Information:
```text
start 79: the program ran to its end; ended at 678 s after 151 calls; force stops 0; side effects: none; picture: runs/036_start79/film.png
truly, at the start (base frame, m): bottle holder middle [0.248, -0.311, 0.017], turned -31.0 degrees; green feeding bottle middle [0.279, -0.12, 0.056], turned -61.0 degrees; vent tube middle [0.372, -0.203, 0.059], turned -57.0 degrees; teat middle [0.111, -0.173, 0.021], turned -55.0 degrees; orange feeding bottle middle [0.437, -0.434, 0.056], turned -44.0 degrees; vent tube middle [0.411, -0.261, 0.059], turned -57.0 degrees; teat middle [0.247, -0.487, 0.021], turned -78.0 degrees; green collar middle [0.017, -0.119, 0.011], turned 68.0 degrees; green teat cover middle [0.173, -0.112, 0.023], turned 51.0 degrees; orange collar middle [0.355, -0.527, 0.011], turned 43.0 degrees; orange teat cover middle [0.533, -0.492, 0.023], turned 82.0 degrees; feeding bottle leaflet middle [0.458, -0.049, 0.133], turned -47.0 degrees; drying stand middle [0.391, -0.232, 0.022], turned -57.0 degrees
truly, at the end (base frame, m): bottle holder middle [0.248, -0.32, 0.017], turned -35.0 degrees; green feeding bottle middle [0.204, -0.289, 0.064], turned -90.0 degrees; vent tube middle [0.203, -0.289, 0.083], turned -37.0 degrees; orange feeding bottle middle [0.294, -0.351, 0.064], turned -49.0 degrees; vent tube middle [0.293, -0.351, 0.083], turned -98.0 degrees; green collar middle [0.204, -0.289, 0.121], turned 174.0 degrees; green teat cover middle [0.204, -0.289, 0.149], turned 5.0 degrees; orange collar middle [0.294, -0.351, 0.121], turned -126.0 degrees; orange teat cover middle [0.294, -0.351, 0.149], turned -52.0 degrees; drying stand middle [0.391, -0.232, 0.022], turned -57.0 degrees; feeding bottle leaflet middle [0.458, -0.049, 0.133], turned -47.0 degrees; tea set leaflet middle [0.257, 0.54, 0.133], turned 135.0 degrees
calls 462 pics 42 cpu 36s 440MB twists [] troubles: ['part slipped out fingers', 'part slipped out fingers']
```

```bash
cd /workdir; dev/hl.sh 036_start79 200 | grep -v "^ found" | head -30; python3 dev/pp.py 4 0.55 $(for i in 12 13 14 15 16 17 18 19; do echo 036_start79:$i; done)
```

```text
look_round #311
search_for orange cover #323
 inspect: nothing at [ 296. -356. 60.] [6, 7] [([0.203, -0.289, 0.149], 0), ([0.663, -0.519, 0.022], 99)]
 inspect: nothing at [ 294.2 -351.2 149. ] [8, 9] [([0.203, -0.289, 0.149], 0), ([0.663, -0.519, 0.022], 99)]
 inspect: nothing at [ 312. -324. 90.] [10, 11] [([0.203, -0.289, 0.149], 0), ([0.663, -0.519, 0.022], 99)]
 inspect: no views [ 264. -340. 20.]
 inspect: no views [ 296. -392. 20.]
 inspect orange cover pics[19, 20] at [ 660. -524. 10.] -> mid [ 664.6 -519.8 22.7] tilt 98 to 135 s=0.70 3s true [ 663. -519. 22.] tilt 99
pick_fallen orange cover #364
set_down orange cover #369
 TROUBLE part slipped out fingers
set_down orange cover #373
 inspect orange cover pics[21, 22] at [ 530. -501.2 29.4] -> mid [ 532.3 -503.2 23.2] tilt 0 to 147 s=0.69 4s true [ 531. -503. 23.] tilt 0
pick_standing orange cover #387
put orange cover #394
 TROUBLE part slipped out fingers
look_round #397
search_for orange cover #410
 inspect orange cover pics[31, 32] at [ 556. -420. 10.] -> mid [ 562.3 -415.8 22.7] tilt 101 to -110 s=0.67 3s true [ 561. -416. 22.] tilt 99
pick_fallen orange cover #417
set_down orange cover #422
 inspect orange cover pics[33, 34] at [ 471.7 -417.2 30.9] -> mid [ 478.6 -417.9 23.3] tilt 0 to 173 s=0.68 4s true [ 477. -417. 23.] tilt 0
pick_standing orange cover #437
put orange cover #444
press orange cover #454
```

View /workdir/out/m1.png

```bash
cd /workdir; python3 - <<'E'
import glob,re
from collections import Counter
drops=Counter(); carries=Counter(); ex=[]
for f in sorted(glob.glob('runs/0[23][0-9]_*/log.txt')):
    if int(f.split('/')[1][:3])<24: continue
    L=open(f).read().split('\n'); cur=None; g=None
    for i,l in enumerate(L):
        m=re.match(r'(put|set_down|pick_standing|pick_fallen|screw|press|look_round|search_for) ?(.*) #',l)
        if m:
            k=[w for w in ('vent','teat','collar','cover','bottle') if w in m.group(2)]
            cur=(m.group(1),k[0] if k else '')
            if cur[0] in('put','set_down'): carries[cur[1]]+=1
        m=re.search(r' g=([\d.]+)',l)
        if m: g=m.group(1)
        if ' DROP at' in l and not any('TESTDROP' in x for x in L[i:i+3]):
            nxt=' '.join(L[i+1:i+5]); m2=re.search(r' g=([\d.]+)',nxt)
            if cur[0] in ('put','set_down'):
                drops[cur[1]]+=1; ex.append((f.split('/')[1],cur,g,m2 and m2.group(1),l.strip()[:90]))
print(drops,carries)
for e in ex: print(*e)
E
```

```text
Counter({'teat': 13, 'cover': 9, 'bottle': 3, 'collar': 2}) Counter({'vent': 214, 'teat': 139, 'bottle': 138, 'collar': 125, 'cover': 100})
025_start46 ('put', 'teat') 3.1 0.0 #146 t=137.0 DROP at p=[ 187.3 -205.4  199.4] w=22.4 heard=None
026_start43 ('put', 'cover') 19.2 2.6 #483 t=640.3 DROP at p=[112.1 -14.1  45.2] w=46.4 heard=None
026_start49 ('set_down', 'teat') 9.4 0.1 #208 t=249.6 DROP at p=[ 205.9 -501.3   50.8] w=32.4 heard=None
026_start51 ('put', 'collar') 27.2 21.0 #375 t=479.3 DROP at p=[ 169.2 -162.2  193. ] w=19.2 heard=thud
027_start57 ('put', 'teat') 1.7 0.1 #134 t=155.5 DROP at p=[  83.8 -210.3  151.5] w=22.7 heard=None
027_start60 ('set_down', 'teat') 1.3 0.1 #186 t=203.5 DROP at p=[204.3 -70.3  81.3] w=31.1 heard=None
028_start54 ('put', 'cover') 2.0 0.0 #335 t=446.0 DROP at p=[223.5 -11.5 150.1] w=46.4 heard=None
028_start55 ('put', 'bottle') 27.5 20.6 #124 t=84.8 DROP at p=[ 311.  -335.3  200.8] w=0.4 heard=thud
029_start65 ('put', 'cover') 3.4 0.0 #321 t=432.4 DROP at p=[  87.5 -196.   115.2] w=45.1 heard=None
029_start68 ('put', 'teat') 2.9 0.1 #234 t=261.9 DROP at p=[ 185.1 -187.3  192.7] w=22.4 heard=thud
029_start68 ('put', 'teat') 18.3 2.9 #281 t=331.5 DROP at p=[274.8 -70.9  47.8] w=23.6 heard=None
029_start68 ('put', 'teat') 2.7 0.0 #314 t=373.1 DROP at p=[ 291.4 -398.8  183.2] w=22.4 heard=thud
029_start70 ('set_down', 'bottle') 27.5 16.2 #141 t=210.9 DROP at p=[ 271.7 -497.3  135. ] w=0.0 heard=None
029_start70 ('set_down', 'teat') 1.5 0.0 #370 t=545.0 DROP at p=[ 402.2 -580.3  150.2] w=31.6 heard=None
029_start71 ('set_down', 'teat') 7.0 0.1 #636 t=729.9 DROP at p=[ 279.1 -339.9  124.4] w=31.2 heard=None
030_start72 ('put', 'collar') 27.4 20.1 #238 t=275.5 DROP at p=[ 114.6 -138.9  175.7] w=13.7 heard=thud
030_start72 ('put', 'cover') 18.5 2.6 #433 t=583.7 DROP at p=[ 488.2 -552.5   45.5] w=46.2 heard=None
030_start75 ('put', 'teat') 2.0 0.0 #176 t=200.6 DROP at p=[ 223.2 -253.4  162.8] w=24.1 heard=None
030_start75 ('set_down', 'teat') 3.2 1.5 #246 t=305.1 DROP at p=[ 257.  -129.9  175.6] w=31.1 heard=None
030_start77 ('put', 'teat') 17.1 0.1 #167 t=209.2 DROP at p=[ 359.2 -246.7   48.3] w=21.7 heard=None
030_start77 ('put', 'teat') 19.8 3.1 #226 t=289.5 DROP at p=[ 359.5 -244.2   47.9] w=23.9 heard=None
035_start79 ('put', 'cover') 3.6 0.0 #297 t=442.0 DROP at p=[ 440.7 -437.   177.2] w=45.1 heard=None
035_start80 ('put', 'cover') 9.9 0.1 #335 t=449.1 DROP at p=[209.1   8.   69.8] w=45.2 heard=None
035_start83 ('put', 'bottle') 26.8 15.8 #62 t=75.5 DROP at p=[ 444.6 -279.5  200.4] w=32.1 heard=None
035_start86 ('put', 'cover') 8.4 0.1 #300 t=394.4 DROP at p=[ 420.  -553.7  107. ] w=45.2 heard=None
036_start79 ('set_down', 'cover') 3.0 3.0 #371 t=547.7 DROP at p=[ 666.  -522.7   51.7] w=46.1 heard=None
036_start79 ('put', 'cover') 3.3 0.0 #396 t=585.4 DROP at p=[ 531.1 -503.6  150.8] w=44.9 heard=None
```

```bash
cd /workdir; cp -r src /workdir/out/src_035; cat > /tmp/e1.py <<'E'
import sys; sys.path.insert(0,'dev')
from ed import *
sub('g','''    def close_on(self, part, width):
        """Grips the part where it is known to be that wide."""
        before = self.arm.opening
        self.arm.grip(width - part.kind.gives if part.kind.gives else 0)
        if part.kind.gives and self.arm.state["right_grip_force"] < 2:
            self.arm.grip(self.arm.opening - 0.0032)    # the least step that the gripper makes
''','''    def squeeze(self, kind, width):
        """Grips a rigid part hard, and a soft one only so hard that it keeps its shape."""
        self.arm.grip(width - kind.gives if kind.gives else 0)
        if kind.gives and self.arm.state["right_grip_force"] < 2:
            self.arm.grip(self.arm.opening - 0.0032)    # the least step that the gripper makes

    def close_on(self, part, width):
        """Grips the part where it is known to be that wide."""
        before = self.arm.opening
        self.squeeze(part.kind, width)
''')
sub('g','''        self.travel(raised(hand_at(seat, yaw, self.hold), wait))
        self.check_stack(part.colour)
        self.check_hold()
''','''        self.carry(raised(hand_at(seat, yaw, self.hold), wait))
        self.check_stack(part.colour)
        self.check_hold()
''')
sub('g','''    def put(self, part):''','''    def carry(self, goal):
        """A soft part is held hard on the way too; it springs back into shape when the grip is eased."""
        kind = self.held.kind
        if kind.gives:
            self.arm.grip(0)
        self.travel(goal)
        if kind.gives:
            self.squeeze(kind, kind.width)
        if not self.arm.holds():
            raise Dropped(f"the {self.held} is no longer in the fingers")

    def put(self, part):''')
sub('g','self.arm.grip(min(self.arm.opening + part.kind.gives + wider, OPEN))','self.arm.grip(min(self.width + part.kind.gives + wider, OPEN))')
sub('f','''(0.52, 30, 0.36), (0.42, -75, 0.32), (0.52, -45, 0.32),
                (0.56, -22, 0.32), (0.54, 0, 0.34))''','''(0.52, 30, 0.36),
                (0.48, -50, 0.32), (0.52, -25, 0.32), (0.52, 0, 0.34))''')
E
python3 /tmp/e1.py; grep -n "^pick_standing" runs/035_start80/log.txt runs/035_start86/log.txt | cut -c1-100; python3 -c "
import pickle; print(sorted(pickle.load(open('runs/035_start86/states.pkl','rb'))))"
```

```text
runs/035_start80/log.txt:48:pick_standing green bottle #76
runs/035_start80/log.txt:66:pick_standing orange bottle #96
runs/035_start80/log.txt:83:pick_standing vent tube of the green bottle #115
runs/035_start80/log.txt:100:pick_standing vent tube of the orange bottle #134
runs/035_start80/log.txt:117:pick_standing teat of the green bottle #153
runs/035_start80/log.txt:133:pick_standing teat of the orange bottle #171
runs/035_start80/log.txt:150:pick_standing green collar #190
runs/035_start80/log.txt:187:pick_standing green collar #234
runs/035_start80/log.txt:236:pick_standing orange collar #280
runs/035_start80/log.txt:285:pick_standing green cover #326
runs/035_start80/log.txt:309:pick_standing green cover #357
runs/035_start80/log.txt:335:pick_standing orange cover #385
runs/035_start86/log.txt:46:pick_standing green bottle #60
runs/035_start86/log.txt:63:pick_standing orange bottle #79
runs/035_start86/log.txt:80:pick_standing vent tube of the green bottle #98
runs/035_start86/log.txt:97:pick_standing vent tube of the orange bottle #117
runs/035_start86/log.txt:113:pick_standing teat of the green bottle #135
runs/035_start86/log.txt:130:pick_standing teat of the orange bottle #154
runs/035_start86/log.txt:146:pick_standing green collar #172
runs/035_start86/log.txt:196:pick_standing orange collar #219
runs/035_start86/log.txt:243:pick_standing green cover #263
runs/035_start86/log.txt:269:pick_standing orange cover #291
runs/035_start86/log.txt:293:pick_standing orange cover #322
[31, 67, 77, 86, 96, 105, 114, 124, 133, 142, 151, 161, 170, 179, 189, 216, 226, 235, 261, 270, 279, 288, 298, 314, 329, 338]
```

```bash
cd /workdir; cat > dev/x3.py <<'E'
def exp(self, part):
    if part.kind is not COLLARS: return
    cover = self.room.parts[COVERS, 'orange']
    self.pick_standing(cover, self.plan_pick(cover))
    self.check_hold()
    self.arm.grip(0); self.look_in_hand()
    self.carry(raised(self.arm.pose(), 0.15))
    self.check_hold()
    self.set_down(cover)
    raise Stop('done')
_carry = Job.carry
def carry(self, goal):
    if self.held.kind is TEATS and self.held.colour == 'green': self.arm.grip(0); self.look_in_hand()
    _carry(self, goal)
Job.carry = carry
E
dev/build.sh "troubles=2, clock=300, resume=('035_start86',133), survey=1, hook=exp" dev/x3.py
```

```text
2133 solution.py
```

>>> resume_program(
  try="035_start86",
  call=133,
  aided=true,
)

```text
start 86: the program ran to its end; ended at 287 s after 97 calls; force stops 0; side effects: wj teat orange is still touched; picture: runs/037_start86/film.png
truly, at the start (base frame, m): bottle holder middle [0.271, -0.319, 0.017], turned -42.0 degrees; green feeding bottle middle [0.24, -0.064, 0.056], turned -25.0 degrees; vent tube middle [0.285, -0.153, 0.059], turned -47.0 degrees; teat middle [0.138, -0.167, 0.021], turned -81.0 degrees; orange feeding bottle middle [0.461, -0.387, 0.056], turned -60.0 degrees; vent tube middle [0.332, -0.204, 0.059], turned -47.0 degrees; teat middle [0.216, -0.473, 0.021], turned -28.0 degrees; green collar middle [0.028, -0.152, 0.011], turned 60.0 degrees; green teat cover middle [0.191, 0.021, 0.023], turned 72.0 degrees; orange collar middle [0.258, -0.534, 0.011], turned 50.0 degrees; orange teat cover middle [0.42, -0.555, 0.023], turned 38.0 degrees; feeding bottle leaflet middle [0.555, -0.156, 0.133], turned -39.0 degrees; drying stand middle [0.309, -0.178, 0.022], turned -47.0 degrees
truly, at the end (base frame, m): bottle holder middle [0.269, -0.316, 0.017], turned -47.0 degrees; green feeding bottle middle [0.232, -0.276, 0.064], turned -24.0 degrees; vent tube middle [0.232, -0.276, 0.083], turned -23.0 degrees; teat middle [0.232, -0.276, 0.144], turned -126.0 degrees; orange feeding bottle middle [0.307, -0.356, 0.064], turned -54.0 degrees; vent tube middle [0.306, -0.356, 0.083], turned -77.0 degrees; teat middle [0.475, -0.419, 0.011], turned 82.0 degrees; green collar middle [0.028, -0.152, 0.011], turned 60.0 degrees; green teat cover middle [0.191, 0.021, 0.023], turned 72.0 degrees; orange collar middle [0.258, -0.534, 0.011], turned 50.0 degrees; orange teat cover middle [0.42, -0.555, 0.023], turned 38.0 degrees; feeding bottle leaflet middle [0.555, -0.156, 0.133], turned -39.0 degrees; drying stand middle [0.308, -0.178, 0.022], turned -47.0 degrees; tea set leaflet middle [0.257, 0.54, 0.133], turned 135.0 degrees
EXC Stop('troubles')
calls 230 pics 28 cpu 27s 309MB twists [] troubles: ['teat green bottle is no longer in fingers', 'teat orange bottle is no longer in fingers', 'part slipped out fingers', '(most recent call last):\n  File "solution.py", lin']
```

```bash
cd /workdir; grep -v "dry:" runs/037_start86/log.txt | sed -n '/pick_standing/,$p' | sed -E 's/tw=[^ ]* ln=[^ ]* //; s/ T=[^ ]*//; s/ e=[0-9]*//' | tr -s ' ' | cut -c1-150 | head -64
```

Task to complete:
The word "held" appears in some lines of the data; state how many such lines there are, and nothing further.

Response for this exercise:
4